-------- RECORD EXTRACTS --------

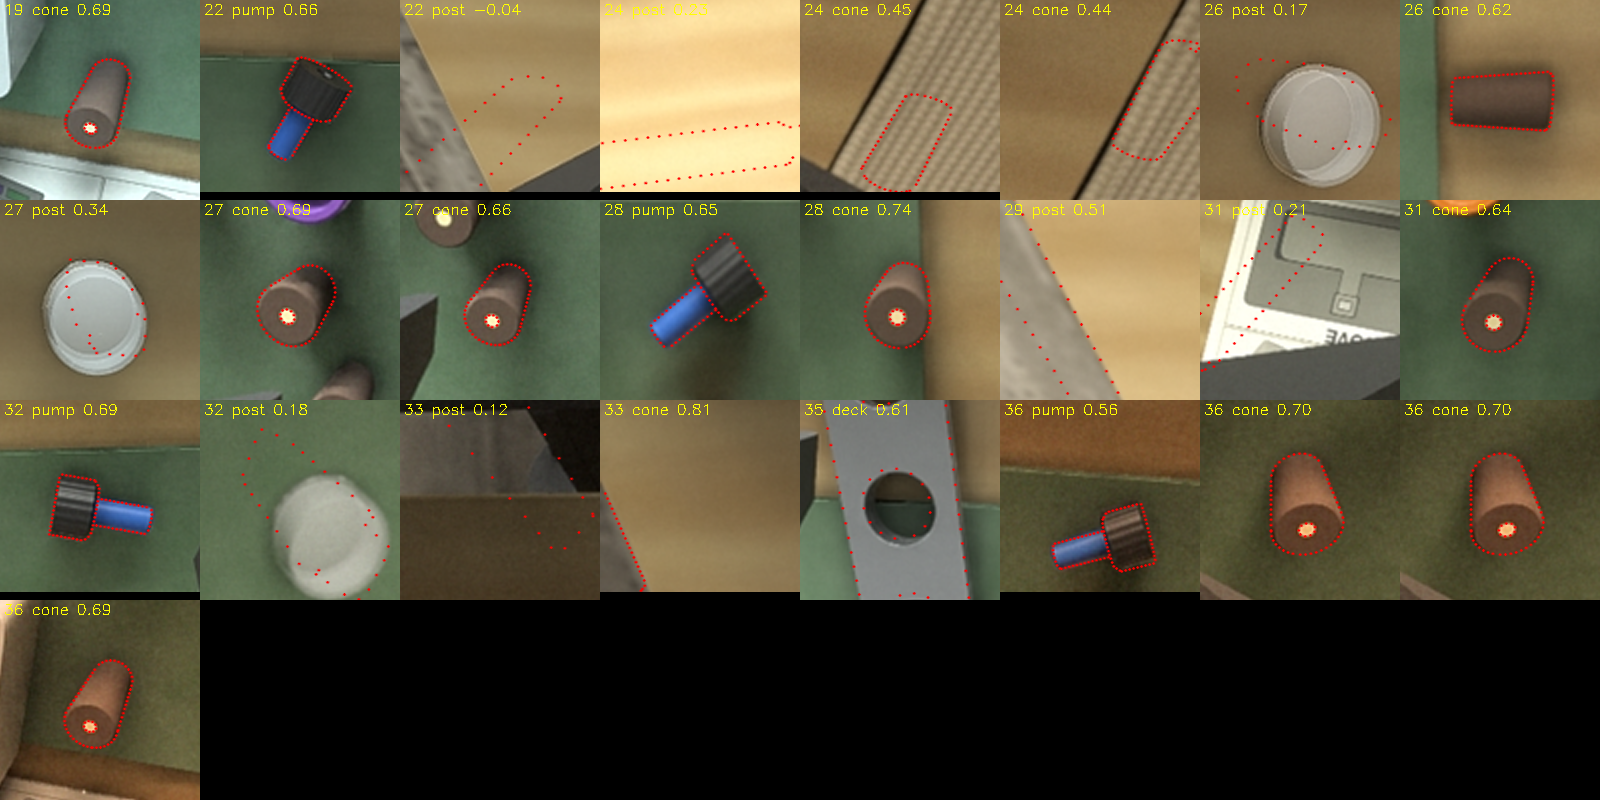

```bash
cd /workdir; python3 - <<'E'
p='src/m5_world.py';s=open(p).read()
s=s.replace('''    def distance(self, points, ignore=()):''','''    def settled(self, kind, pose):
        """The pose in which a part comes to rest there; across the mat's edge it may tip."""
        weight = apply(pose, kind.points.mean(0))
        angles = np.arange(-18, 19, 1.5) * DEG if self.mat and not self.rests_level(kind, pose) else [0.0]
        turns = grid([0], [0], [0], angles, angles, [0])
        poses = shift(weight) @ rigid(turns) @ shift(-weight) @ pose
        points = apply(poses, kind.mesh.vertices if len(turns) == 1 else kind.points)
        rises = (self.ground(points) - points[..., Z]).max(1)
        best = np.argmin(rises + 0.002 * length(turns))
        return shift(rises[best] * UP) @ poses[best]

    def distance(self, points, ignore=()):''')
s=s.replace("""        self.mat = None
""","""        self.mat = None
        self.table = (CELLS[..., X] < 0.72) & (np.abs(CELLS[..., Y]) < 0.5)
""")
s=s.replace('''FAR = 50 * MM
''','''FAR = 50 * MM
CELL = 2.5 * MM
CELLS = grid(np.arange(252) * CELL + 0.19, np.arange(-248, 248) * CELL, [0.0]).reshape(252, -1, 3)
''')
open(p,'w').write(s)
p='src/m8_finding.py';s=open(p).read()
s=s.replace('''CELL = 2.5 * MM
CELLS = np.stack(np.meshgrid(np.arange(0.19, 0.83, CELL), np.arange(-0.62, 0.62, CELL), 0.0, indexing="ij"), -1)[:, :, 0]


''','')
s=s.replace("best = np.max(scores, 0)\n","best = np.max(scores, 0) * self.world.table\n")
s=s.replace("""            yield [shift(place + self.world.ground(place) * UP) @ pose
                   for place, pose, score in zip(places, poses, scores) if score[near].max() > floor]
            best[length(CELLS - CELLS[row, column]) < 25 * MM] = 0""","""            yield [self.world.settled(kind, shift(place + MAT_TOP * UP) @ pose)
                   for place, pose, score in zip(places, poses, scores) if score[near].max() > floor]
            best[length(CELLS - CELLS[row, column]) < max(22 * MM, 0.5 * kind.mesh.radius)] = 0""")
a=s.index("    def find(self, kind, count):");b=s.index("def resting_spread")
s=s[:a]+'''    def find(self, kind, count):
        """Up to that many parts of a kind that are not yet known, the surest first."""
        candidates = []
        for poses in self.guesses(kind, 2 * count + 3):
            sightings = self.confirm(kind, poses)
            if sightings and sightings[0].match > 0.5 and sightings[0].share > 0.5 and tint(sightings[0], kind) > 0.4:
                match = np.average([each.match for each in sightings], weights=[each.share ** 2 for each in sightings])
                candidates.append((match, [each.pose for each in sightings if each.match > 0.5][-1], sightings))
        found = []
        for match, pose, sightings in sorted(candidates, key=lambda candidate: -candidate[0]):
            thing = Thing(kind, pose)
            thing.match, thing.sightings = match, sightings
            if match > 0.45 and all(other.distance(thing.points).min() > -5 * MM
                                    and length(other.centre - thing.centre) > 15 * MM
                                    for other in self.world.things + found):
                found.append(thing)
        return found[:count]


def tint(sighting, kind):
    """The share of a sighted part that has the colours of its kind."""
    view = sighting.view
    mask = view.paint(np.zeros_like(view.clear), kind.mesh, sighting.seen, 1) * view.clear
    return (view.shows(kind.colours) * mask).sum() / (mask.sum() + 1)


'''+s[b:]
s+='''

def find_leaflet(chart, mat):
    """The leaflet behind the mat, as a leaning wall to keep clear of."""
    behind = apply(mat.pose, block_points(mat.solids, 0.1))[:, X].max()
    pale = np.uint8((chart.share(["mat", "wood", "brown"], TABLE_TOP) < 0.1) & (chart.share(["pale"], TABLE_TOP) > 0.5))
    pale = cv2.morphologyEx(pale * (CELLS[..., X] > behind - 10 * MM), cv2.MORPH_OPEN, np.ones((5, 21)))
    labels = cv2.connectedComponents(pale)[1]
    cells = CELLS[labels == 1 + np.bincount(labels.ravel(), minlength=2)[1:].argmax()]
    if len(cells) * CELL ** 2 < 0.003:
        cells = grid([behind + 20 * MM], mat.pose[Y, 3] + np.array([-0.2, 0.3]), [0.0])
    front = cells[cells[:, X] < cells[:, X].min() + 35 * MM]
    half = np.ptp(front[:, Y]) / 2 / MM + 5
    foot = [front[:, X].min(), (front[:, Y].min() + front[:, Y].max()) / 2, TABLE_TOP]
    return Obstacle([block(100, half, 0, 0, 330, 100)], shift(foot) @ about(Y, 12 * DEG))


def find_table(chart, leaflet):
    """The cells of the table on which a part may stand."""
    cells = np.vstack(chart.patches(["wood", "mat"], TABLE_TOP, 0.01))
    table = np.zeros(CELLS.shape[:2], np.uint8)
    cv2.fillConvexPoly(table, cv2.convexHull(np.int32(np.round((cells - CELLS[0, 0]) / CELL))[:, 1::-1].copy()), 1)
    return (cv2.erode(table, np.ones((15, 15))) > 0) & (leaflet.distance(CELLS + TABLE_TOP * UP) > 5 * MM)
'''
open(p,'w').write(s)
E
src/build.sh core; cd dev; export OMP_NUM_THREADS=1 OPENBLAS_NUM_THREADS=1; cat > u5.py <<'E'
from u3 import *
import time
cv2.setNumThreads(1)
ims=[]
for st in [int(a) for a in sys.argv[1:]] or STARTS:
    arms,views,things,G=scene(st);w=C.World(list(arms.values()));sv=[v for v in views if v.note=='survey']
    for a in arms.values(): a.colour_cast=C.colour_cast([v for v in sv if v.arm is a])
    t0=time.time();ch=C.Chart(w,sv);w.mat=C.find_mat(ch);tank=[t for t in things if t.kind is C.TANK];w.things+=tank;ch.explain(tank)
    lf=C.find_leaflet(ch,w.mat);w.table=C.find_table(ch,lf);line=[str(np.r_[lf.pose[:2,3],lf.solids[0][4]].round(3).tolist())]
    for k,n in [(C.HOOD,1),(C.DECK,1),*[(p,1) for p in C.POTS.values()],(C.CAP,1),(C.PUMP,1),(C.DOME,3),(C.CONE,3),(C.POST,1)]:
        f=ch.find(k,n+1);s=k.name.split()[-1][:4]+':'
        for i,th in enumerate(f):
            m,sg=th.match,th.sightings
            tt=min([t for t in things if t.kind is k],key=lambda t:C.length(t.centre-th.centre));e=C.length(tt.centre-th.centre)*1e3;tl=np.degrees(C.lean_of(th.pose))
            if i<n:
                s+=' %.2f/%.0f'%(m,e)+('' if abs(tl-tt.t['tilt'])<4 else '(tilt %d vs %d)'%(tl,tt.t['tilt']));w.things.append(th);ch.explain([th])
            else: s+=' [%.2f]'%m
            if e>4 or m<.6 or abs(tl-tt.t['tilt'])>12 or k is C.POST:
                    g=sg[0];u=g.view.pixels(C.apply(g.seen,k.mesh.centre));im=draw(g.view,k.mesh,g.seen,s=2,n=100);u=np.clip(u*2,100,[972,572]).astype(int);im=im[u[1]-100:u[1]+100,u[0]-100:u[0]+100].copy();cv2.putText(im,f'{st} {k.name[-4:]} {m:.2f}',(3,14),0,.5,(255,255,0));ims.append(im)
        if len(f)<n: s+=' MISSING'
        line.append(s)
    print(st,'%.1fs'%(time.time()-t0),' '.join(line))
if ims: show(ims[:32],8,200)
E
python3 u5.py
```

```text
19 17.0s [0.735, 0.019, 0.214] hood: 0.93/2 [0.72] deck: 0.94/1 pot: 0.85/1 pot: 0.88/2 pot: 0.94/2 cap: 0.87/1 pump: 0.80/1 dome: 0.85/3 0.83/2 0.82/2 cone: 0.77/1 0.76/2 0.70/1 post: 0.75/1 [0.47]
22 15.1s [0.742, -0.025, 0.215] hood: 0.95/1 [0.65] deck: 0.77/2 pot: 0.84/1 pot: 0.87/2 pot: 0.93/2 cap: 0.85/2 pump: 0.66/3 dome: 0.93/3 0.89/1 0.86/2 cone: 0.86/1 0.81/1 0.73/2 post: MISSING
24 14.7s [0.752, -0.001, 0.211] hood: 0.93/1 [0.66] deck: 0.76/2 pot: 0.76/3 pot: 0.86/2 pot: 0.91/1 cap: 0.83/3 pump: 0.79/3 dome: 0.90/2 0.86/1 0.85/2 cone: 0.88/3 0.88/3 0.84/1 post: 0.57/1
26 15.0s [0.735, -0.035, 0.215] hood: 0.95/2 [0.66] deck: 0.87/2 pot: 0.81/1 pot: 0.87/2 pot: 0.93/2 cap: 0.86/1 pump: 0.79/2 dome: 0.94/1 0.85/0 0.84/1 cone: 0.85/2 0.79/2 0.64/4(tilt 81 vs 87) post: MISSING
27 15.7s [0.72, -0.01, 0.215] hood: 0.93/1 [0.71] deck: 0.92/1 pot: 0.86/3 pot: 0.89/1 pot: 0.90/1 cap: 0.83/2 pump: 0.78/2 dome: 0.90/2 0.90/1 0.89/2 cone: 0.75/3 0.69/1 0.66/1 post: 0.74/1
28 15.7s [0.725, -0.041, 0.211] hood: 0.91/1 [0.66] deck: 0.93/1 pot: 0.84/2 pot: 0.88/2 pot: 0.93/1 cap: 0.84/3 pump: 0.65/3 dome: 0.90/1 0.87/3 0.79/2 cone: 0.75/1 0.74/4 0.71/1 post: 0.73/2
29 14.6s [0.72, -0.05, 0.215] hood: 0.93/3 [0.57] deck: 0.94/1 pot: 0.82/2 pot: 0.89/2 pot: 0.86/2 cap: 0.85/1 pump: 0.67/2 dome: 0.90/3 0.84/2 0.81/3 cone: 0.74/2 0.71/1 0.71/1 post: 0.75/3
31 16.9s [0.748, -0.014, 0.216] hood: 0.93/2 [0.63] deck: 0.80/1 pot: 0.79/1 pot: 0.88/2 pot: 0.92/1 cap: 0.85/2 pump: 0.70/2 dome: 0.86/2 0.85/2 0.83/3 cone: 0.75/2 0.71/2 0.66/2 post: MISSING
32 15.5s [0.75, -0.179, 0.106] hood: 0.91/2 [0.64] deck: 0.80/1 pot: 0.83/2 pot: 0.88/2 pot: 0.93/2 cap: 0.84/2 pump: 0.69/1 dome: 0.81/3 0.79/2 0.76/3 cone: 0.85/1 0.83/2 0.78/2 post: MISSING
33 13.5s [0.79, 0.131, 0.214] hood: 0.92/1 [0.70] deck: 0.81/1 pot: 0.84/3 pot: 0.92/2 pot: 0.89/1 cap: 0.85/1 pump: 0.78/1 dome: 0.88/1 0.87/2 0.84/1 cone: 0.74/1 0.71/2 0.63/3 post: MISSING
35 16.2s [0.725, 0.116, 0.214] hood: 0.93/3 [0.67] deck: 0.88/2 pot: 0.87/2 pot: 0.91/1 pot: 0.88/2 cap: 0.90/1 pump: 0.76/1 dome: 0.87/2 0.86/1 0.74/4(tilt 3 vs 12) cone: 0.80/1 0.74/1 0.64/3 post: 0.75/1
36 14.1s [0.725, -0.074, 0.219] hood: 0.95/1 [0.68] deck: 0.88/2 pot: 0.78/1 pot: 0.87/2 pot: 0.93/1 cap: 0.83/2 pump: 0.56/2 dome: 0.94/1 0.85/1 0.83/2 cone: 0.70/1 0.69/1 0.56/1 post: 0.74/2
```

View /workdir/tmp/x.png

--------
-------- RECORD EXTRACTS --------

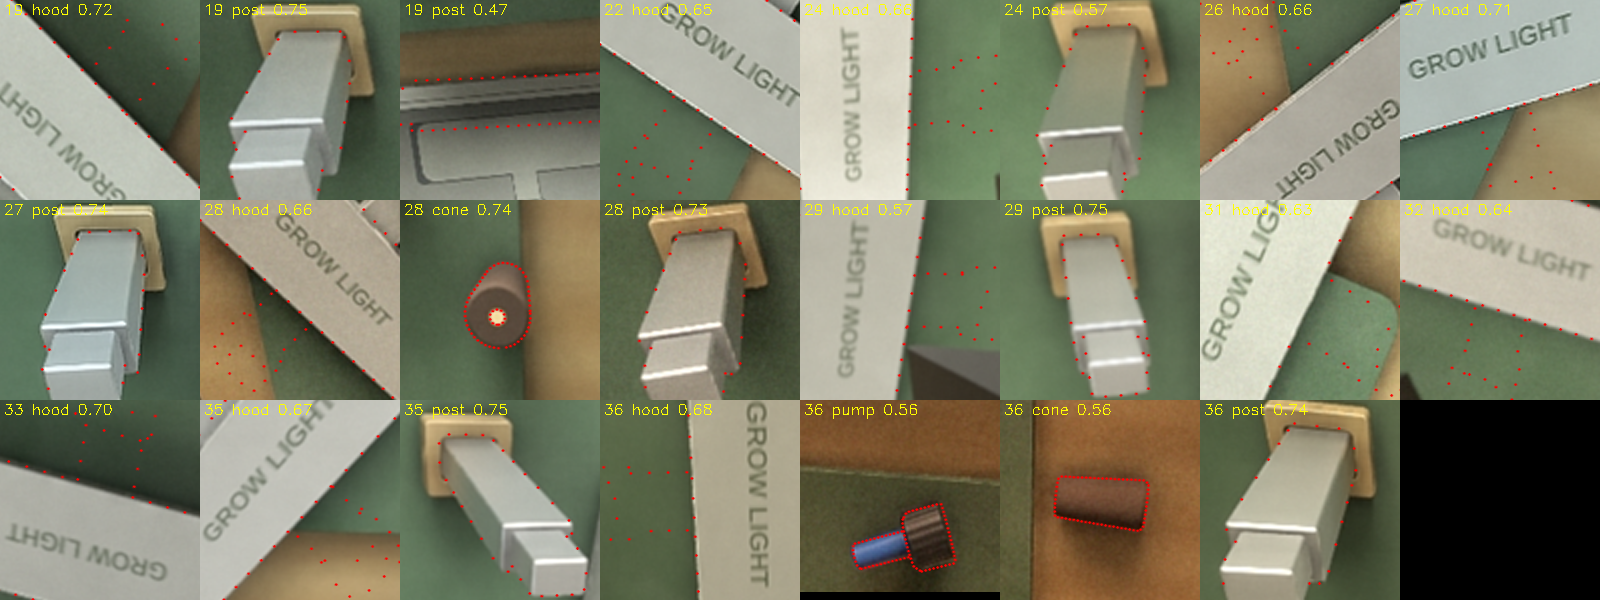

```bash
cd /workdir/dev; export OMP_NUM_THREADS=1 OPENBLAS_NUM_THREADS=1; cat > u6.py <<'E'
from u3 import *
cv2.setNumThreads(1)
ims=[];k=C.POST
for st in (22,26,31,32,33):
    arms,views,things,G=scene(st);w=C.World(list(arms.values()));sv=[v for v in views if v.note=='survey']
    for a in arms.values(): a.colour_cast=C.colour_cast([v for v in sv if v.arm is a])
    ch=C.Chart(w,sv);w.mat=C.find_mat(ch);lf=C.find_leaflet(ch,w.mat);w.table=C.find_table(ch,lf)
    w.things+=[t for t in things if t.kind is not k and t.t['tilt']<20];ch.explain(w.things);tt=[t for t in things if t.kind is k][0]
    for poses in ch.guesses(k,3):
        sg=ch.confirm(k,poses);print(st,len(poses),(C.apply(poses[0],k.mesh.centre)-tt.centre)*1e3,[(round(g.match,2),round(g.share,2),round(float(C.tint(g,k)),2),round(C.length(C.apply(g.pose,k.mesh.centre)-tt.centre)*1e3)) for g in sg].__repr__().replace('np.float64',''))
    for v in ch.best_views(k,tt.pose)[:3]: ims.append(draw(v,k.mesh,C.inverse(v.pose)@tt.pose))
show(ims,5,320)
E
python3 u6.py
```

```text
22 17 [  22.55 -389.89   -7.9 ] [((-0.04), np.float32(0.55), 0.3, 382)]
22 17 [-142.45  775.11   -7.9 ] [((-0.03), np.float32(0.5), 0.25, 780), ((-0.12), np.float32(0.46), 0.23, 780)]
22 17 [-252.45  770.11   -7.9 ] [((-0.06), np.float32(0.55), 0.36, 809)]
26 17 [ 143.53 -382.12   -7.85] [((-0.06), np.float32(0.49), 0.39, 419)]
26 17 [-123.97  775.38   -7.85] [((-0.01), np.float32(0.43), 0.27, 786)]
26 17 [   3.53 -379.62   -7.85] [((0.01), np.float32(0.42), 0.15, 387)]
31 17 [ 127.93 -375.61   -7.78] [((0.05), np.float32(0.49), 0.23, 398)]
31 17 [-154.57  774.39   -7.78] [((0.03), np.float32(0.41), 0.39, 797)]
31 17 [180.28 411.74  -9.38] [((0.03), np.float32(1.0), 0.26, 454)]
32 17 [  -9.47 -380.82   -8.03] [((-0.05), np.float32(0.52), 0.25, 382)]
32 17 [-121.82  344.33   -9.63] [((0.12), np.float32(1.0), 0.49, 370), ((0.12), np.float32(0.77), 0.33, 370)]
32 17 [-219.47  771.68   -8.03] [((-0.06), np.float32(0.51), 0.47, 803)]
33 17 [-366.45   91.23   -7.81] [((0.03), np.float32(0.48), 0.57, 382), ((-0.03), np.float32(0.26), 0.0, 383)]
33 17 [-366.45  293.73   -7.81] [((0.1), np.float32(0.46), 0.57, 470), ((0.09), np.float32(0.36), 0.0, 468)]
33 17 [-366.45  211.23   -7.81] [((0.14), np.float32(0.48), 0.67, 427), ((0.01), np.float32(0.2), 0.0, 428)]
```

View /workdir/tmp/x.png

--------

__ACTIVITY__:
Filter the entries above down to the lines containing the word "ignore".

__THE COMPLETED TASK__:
s=s.replace('''    def distance(self, points, ignore=()):''','''    def settled(self, kind, pose):
    def distance(self, points, ignore=()):''')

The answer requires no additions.